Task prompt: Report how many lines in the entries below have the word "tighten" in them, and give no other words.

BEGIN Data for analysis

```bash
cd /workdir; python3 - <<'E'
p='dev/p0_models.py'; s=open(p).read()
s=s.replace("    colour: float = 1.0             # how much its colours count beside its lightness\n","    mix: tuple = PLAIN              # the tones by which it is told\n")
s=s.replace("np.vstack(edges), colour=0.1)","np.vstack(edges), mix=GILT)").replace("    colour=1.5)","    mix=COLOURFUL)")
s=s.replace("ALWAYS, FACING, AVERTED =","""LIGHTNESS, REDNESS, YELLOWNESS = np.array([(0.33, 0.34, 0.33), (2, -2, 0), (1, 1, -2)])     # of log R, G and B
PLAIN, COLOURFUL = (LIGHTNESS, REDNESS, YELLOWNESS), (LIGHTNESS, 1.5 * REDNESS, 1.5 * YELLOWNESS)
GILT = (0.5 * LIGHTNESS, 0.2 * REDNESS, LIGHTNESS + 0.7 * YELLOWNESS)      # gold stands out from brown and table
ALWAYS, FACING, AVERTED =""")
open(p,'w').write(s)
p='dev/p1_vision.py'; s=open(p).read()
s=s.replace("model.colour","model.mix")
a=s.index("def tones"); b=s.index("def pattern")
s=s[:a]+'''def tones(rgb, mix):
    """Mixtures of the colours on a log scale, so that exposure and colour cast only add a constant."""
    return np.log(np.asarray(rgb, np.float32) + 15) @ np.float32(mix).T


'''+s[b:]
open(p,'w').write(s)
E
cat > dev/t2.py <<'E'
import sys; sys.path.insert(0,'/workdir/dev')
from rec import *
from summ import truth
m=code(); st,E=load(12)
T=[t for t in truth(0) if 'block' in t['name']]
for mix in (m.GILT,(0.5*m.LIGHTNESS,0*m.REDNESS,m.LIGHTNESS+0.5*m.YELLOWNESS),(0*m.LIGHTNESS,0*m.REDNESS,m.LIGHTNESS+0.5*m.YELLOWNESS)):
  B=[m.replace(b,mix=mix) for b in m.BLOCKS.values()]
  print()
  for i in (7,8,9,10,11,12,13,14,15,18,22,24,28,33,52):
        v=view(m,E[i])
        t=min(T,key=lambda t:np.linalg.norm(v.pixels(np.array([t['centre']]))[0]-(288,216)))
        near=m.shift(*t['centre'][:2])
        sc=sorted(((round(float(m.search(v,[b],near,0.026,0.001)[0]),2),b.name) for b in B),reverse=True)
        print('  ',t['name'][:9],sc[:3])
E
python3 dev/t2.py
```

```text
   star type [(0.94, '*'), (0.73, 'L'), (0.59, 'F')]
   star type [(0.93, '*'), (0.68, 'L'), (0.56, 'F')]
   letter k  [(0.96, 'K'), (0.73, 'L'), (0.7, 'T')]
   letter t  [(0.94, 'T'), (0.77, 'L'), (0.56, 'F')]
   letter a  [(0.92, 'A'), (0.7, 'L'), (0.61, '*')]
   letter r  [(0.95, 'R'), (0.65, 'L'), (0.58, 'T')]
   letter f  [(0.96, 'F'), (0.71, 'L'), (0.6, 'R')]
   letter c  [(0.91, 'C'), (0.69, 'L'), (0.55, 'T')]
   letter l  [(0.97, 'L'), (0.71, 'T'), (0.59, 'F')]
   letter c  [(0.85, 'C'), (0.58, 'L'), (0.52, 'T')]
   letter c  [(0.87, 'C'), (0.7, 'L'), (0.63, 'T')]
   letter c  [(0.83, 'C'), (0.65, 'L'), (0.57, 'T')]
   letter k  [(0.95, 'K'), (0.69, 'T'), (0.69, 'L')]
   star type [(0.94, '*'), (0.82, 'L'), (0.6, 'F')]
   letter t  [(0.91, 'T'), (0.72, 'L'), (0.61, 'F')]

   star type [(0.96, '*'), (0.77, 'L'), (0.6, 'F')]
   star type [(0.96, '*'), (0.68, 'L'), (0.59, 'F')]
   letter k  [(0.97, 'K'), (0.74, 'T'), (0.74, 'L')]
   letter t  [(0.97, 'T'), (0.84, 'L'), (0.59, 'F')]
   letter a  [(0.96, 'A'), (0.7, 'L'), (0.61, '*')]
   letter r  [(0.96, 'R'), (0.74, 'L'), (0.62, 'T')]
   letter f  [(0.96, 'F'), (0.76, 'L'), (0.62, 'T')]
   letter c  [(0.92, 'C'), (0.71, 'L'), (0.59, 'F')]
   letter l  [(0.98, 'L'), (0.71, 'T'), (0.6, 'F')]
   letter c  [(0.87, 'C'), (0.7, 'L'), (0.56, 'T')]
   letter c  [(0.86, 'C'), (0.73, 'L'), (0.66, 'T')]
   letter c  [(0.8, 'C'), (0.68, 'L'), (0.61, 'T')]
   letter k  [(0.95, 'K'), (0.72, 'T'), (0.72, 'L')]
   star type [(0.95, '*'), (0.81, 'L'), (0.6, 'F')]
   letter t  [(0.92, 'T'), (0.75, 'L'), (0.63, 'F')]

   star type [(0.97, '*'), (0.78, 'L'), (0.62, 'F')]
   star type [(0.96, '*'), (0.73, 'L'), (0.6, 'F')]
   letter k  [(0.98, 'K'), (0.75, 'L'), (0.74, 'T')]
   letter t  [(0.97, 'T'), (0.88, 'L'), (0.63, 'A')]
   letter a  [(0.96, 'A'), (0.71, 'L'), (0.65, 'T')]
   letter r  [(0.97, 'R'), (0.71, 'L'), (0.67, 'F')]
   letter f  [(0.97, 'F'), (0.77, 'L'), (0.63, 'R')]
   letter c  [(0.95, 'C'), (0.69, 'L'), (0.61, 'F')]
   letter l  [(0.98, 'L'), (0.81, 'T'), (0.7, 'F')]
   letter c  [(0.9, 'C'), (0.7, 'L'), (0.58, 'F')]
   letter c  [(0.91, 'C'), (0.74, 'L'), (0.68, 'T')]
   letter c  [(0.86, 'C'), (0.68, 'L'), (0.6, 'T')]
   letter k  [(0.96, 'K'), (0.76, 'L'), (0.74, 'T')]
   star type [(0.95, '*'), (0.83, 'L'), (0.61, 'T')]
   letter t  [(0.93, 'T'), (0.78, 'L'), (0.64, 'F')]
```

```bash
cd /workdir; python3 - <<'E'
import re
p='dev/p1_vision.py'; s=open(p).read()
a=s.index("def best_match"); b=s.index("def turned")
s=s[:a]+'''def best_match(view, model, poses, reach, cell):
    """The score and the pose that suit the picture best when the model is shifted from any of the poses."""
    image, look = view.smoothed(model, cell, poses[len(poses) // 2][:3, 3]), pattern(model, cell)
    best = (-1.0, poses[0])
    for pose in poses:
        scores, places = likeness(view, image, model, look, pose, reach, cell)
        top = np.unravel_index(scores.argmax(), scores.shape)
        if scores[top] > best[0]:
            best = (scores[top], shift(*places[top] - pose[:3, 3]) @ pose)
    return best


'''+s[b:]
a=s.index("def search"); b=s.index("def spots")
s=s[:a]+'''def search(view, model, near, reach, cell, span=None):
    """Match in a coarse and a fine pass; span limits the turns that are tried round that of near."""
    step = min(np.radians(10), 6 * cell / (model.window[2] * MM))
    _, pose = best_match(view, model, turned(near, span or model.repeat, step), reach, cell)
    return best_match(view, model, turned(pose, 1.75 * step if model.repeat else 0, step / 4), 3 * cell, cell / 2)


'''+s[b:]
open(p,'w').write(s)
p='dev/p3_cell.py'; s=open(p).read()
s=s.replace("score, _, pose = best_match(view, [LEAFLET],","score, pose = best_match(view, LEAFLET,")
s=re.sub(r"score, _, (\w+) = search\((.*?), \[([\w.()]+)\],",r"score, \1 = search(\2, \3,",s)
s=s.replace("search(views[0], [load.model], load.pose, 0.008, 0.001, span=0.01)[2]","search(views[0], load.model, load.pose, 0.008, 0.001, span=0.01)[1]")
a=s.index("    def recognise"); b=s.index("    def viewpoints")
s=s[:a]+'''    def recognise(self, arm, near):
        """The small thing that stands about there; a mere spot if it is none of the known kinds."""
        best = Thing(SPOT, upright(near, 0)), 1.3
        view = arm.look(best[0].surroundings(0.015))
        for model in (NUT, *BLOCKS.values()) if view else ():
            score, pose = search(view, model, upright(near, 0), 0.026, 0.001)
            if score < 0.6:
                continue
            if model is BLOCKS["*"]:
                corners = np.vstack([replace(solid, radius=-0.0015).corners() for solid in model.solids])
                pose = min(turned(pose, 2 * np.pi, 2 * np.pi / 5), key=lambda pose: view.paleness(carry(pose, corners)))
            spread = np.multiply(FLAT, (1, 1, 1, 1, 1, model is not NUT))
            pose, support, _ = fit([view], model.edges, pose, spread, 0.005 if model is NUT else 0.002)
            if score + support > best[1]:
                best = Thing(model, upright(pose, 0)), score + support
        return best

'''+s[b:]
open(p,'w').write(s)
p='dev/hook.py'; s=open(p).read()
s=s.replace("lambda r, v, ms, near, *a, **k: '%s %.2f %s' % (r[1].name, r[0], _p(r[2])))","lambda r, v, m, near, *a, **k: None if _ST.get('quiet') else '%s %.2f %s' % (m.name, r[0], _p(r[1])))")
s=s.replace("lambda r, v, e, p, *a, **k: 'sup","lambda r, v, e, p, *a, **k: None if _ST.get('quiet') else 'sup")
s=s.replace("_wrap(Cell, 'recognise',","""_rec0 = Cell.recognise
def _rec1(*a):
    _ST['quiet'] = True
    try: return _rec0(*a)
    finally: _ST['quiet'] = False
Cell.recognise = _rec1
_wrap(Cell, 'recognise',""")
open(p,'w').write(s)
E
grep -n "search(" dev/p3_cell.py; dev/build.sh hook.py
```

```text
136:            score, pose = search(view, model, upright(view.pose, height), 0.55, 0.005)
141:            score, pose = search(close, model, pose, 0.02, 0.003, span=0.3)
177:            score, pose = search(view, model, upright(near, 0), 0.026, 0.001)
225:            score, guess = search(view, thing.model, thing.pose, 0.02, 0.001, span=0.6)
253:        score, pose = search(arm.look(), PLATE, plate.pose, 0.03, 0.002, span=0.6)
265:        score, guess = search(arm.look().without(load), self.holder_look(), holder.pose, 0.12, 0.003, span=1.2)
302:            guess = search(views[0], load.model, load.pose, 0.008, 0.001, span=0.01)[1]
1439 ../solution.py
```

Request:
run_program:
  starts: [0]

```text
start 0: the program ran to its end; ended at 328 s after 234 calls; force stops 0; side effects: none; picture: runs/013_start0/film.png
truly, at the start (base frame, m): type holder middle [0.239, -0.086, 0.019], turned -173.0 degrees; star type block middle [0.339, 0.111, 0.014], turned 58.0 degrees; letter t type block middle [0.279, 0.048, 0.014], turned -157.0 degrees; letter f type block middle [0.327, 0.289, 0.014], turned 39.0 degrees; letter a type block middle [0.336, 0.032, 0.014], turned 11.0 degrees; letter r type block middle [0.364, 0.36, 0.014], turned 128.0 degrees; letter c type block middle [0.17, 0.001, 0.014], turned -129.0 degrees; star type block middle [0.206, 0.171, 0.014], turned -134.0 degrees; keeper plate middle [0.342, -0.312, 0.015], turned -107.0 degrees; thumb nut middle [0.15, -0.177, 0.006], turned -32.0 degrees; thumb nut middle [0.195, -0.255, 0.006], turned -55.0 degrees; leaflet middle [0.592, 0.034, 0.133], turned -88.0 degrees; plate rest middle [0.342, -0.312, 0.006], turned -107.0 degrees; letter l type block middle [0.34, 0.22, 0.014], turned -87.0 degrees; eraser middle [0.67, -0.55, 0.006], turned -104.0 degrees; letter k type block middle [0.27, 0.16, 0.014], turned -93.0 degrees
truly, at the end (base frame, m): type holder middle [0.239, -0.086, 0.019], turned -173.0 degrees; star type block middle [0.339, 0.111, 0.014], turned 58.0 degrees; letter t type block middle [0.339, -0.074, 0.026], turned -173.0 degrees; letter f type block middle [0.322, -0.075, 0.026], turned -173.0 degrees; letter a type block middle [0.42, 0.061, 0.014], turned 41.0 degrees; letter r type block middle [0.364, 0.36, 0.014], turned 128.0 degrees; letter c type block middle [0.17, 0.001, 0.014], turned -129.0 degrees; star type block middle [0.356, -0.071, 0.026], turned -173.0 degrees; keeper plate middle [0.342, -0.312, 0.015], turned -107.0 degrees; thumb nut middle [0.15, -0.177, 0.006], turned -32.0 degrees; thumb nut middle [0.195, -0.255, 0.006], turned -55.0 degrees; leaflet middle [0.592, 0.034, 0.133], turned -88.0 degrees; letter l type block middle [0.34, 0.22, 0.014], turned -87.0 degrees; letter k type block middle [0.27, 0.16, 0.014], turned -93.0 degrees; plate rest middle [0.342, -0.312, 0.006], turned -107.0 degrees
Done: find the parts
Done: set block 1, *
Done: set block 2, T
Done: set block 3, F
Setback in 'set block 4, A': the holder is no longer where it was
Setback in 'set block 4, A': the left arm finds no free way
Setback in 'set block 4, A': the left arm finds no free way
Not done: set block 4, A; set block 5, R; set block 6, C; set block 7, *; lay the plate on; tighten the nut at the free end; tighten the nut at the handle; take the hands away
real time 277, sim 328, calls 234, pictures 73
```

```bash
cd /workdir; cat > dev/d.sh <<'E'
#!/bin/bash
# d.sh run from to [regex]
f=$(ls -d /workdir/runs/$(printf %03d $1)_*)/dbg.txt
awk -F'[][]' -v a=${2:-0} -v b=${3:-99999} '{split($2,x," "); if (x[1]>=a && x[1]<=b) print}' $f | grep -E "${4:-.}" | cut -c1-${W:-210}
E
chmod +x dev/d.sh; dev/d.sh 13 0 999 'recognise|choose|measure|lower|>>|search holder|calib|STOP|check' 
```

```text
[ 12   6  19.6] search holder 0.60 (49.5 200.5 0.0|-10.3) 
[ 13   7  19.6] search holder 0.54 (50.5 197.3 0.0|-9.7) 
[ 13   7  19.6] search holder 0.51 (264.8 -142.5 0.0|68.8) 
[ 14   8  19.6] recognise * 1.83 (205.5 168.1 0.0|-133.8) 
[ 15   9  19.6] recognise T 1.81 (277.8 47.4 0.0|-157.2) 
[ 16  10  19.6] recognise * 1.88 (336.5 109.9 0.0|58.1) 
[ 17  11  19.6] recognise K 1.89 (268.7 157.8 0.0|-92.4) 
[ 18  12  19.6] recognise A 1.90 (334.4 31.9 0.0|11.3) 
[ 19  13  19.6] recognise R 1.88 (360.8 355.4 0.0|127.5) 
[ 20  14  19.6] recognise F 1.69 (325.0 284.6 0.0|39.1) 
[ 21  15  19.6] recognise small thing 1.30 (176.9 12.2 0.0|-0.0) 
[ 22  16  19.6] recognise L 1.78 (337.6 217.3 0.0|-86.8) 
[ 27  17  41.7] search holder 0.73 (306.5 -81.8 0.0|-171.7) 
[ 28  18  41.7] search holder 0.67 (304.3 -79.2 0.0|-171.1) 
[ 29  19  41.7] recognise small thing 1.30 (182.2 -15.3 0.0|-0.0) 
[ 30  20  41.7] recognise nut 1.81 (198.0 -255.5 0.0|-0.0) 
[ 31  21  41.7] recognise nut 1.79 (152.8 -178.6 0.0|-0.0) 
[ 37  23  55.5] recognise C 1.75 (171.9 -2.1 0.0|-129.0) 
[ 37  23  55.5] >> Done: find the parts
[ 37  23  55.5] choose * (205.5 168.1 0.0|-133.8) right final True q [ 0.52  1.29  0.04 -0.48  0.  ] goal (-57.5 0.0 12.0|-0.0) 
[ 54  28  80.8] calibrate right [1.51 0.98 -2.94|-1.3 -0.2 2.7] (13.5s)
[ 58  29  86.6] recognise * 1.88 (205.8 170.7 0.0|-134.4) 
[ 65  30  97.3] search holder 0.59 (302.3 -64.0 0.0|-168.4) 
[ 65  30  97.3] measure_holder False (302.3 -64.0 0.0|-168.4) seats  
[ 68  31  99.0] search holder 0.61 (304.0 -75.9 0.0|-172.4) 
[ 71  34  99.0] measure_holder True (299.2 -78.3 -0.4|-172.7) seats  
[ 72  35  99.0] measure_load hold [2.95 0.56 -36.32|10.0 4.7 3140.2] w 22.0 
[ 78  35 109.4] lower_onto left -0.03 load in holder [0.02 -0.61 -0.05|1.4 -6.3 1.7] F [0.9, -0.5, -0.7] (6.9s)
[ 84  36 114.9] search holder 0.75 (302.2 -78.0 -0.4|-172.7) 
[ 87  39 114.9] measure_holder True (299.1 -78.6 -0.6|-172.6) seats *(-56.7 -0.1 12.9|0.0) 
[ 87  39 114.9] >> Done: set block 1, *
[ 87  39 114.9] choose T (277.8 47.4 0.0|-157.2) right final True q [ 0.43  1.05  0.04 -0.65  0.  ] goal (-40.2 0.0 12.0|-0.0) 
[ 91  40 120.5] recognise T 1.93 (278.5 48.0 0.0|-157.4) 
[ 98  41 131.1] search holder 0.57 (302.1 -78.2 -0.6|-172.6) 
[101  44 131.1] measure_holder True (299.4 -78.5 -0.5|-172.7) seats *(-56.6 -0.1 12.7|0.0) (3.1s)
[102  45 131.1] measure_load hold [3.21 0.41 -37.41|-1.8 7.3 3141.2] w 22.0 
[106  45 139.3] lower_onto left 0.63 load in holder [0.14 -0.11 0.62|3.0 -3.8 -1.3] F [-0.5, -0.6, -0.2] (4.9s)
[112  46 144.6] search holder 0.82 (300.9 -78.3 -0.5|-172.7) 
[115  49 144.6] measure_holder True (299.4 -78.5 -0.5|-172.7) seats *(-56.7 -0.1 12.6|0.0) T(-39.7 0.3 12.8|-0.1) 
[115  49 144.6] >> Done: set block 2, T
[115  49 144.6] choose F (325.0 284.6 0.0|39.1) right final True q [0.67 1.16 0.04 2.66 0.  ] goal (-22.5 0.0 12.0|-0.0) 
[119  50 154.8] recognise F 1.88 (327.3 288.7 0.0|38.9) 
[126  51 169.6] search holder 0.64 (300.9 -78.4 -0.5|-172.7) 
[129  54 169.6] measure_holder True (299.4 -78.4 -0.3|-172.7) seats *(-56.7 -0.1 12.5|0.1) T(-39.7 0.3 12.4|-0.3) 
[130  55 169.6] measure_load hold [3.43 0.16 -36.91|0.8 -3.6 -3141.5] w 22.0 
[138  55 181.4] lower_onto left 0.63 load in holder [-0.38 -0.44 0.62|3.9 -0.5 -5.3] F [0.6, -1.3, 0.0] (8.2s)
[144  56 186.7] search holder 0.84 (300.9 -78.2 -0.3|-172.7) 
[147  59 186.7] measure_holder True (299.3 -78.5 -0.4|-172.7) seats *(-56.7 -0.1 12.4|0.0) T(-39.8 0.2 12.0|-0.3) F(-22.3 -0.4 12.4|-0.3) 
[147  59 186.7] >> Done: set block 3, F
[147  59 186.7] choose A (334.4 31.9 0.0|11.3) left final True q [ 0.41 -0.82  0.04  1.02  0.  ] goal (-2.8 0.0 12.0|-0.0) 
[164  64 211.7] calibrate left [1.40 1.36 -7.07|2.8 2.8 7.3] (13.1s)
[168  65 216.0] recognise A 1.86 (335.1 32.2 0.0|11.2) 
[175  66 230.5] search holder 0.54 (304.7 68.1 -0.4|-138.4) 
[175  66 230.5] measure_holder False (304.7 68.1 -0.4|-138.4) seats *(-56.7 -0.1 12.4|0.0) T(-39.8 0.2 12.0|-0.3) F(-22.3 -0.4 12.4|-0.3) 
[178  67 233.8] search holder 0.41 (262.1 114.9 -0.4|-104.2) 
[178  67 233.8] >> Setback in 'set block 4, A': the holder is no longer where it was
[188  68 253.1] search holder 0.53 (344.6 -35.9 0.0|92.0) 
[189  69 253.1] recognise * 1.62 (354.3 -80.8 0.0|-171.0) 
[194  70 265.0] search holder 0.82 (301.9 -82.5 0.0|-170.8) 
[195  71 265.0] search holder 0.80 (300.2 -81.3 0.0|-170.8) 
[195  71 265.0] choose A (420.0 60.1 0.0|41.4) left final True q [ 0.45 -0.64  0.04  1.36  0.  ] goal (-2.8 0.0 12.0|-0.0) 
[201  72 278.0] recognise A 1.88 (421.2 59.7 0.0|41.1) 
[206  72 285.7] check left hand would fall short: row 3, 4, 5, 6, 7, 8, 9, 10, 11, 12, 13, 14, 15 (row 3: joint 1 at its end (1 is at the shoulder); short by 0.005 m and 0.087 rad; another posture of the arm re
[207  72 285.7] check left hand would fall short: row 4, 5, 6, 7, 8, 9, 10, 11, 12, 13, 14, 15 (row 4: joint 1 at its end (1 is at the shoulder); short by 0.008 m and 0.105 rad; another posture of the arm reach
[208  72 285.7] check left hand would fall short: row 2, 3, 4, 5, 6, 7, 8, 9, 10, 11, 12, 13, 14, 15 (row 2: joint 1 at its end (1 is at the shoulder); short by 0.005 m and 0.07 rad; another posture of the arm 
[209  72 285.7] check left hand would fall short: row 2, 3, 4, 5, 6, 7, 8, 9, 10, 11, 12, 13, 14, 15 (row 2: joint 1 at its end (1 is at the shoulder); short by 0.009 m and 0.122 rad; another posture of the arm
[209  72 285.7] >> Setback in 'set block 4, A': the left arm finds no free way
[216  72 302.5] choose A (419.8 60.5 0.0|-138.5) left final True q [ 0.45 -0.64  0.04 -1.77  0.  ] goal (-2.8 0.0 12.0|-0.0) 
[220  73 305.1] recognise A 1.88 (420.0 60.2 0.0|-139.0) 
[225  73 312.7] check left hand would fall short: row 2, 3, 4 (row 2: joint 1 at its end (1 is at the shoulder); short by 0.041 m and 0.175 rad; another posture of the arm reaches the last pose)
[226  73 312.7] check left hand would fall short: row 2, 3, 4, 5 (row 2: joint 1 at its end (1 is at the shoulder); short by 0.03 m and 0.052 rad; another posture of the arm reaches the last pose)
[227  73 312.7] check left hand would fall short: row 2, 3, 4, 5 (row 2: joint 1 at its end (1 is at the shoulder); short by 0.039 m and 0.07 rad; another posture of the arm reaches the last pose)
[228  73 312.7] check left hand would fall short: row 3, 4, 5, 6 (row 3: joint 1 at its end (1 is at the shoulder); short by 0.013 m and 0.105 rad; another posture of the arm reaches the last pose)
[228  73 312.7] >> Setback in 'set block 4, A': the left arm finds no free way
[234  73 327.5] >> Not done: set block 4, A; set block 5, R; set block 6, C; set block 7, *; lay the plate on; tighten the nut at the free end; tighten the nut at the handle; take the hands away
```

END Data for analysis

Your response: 2